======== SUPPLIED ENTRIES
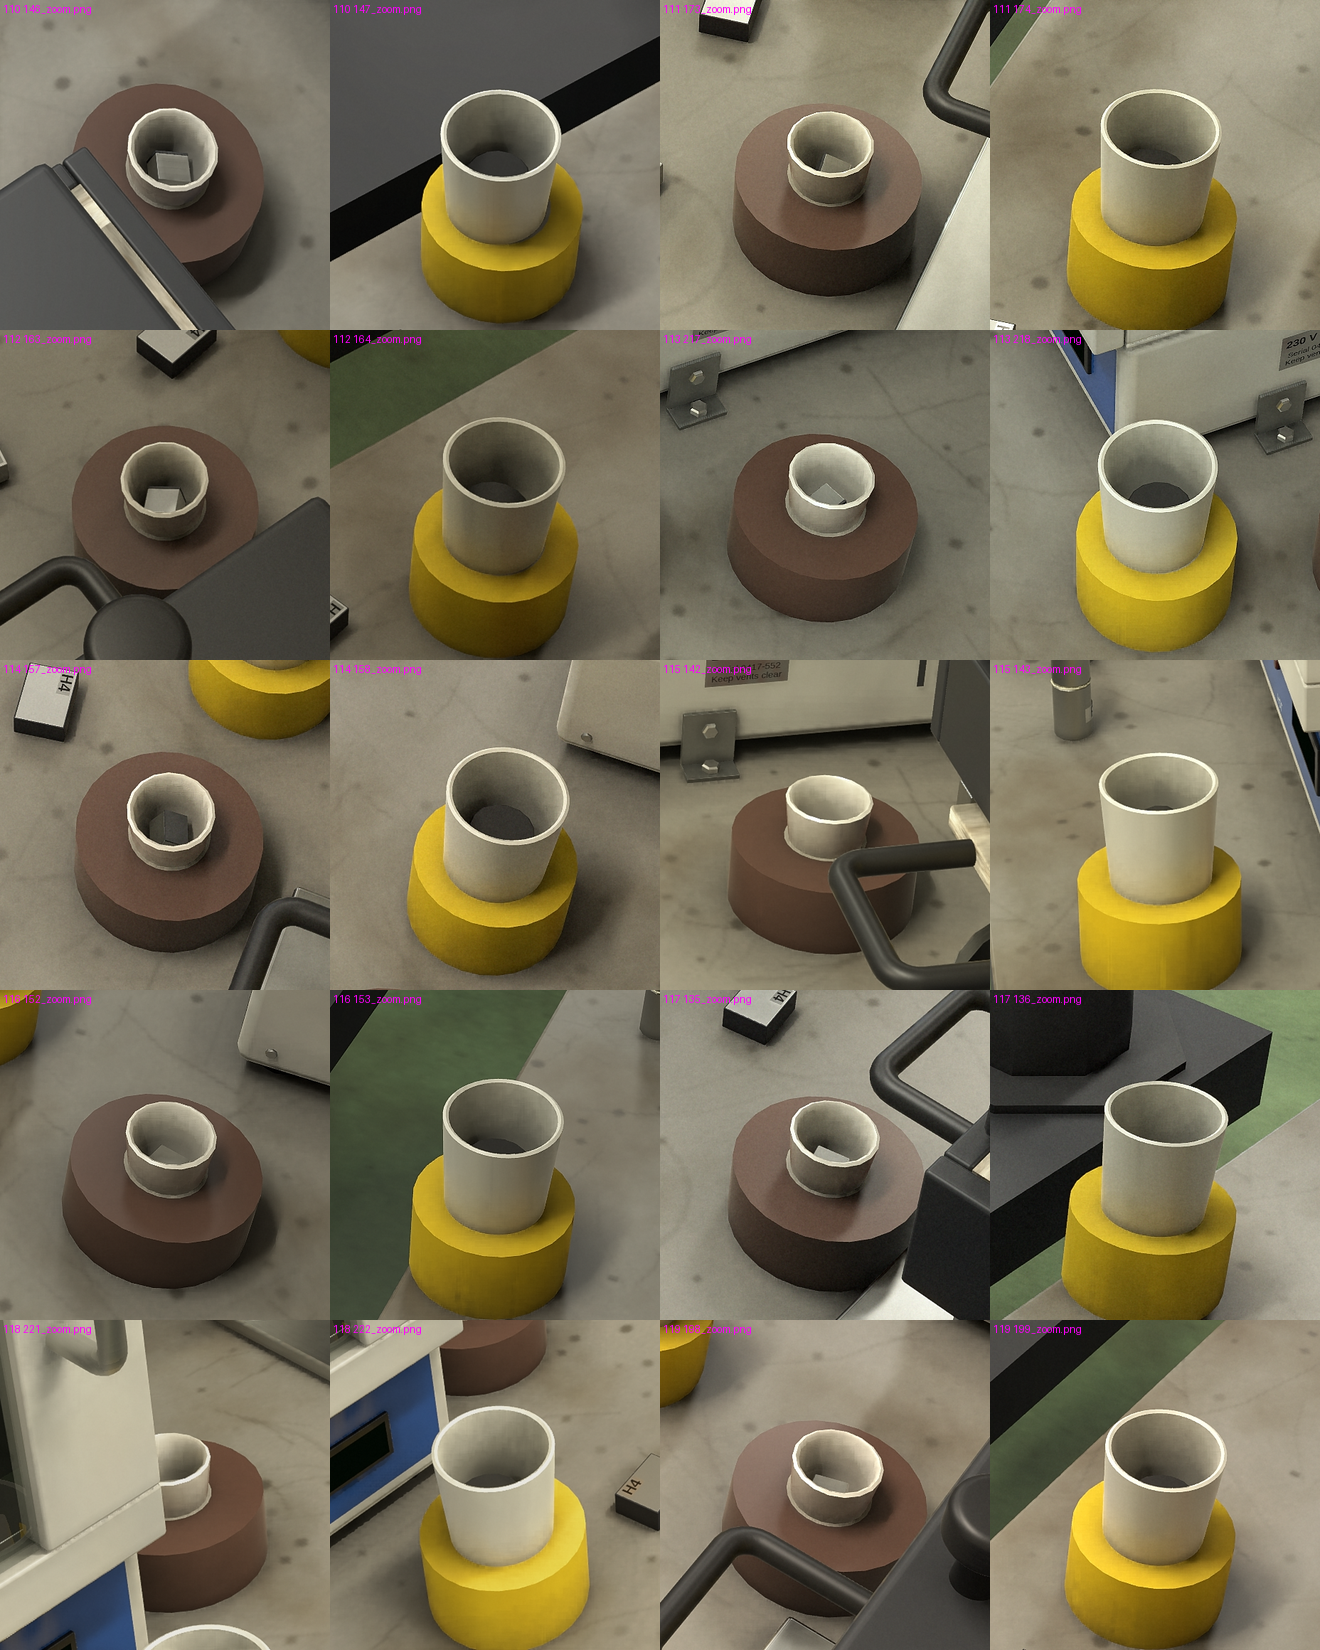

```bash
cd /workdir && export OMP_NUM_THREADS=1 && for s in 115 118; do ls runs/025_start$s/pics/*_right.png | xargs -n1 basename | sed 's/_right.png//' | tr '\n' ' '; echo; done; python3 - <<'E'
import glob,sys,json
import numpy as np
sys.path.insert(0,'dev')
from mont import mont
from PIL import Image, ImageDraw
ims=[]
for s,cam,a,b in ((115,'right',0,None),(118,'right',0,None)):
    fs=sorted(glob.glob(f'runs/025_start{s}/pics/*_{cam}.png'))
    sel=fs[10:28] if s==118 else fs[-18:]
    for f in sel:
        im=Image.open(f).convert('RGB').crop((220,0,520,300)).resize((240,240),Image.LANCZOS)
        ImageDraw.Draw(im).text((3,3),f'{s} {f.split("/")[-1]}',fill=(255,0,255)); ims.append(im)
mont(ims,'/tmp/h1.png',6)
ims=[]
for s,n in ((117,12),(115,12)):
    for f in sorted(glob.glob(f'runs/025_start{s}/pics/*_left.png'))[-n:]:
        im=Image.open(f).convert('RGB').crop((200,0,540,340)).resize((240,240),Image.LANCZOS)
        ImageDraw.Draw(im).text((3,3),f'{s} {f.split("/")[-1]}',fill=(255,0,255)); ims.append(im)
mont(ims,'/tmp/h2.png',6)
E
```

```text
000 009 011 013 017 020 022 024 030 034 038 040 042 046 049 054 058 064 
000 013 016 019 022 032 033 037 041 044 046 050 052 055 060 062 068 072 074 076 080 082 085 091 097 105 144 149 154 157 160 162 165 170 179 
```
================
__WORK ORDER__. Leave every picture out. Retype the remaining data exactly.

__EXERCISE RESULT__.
```bash
cd /workdir && export OMP_NUM_THREADS=1 && for s in 115 118; do ls runs/025_start$s/pics/*_right.png | xargs -n1 basename | sed 's/_right.png//' | tr '\n' ' '; echo; done; python3 - <<'E'
import glob,sys,json
import numpy as np
sys.path.insert(0,'dev')
from mont import mont
from PIL import Image, ImageDraw
ims=[]
for s,cam,a,b in ((115,'right',0,None),(118,'right',0,None)):
    fs=sorted(glob.glob(f'runs/025_start{s}/pics/*_{cam}.png'))
    sel=fs[10:28] if s==118 else fs[-18:]
    for f in sel:
        im=Image.open(f).convert('RGB').crop((220,0,520,300)).resize((240,240),Image.LANCZOS)
        ImageDraw.Draw(im).text((3,3),f'{s} {f.split("/")[-1]}',fill=(255,0,255)); ims.append(im)
mont(ims,'/tmp/h1.png',6)
ims=[]
for s,n in ((117,12),(115,12)):
    for f in sorted(glob.glob(f'runs/025_start{s}/pics/*_left.png'))[-n:]:
        im=Image.open(f).convert('RGB').crop((200,0,540,340)).resize((240,240),Image.LANCZOS)
        ImageDraw.Draw(im).text((3,3),f'{s} {f.split("/")[-1]}',fill=(255,0,255)); ims.append(im)
mont(ims,'/tmp/h2.png',6)
E
```

```text
000 009 011 013 017 020 022 024 030 034 038 040 042 046 049 054 058 064 
000 013 016 019 022 032 033 037 041 044 046 050 052 055 060 062 068 072 074 076 080 082 085 091 097 105 144 149 154 157 160 162 165 170 179 
```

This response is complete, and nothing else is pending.